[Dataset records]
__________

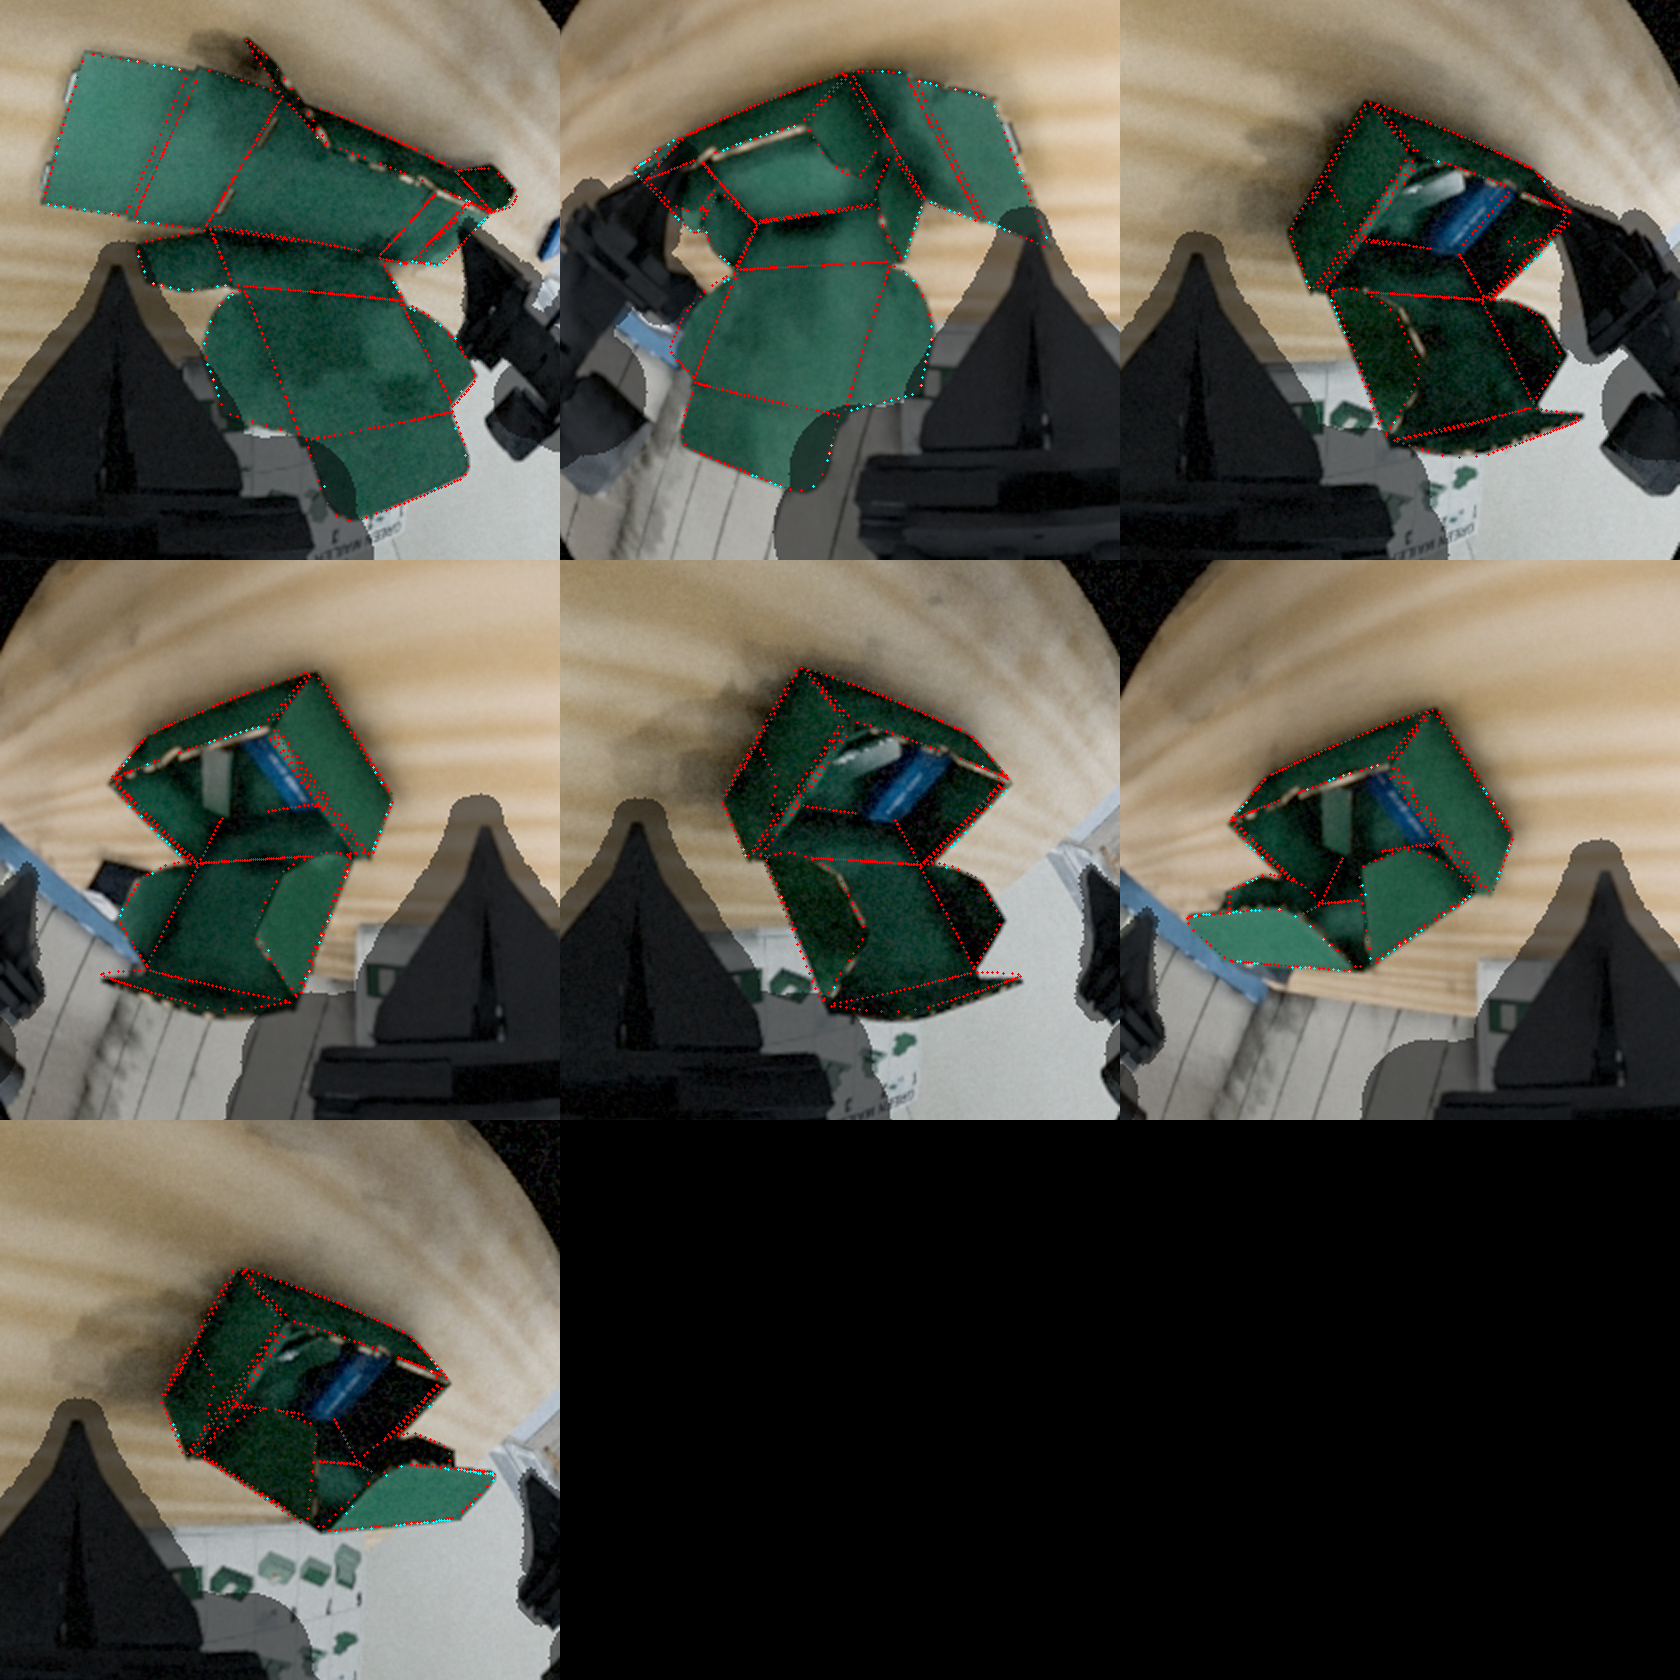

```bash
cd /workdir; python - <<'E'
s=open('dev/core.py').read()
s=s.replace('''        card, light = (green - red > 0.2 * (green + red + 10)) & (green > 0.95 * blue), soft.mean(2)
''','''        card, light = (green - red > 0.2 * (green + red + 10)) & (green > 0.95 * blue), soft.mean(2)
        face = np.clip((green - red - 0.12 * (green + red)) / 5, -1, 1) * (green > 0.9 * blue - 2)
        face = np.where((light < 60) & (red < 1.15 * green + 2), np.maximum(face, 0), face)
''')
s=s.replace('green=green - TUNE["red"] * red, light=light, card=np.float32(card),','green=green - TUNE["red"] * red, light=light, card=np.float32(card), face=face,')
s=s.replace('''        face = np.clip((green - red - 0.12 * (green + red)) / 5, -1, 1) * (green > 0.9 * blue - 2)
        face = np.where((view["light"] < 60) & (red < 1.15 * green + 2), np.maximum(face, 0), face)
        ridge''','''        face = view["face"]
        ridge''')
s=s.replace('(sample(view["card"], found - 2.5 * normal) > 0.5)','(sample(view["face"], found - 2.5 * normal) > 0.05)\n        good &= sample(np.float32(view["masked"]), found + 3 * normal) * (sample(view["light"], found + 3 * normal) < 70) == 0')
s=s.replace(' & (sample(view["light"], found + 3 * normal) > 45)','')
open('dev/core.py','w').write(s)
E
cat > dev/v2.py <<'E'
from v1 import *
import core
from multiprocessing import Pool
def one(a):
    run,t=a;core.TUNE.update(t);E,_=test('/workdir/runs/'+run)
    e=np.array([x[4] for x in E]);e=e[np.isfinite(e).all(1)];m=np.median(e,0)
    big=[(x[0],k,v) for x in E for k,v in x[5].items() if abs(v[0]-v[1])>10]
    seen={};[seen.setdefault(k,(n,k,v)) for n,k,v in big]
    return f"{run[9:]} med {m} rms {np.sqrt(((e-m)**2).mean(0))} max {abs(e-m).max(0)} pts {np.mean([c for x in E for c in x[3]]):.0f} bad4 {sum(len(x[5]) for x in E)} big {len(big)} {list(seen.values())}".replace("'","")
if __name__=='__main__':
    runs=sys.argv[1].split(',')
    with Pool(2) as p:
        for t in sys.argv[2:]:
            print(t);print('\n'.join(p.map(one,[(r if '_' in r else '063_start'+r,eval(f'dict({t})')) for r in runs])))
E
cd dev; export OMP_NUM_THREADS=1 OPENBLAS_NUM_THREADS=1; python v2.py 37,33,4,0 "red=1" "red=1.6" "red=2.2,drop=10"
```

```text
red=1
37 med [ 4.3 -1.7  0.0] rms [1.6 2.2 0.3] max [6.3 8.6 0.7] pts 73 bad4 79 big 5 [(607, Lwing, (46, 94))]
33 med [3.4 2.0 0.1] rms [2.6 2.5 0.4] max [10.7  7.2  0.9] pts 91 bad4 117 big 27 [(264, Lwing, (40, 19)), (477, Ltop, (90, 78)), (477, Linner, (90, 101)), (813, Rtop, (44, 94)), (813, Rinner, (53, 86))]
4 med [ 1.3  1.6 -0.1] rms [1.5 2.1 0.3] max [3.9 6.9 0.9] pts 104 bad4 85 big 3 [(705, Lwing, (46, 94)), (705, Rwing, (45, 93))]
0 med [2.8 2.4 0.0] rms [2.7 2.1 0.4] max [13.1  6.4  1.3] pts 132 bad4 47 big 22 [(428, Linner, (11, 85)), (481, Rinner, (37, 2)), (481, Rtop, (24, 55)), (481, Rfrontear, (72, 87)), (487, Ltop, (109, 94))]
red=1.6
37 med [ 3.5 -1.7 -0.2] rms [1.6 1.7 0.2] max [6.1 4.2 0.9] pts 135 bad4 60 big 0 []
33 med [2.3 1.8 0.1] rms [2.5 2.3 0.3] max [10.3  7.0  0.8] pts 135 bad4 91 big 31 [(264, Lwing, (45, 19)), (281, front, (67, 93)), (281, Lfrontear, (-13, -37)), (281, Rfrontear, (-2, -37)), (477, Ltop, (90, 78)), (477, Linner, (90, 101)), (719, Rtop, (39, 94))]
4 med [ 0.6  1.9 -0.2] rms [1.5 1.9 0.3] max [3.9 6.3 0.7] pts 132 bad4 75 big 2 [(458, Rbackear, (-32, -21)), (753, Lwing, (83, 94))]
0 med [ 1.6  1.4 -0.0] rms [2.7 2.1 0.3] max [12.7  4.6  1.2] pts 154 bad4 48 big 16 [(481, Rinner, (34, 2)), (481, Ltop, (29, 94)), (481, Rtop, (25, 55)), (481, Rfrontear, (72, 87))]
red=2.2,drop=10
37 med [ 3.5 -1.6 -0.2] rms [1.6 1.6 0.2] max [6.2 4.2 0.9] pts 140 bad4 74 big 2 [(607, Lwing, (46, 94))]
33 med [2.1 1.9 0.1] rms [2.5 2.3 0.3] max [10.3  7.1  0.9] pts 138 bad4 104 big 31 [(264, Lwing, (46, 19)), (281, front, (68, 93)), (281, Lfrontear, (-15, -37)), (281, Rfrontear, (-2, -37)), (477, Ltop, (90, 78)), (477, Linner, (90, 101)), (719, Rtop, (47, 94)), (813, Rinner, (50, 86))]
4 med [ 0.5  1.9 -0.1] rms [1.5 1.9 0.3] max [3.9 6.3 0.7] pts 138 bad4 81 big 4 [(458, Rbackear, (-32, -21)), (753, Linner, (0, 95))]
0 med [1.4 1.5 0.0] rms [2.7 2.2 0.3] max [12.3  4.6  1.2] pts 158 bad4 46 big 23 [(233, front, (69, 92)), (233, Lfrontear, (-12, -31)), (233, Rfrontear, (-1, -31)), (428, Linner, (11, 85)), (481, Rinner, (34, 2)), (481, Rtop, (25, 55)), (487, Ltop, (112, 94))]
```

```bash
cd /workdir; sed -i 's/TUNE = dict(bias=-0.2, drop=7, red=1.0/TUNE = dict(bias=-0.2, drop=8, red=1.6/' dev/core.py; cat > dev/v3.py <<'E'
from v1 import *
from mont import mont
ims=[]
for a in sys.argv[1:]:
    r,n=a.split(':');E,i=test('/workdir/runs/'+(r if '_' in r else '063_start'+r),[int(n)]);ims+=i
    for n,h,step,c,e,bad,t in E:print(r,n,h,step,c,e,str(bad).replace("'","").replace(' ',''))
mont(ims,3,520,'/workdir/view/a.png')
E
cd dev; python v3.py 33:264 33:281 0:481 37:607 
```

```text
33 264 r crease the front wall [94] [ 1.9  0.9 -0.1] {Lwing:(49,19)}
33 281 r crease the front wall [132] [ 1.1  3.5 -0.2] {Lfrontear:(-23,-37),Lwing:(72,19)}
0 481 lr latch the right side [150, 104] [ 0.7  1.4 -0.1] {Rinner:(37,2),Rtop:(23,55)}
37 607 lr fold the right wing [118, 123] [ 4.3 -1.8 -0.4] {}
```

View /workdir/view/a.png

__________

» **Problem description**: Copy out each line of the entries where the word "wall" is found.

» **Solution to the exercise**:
33 264 r crease the front wall [94] [ 1.9  0.9 -0.1] {Lwing:(49,19)}
33 281 r crease the front wall [132] [ 1.1  3.5 -0.2] {Lfrontear:(-23,-37),Lwing:(72,19)}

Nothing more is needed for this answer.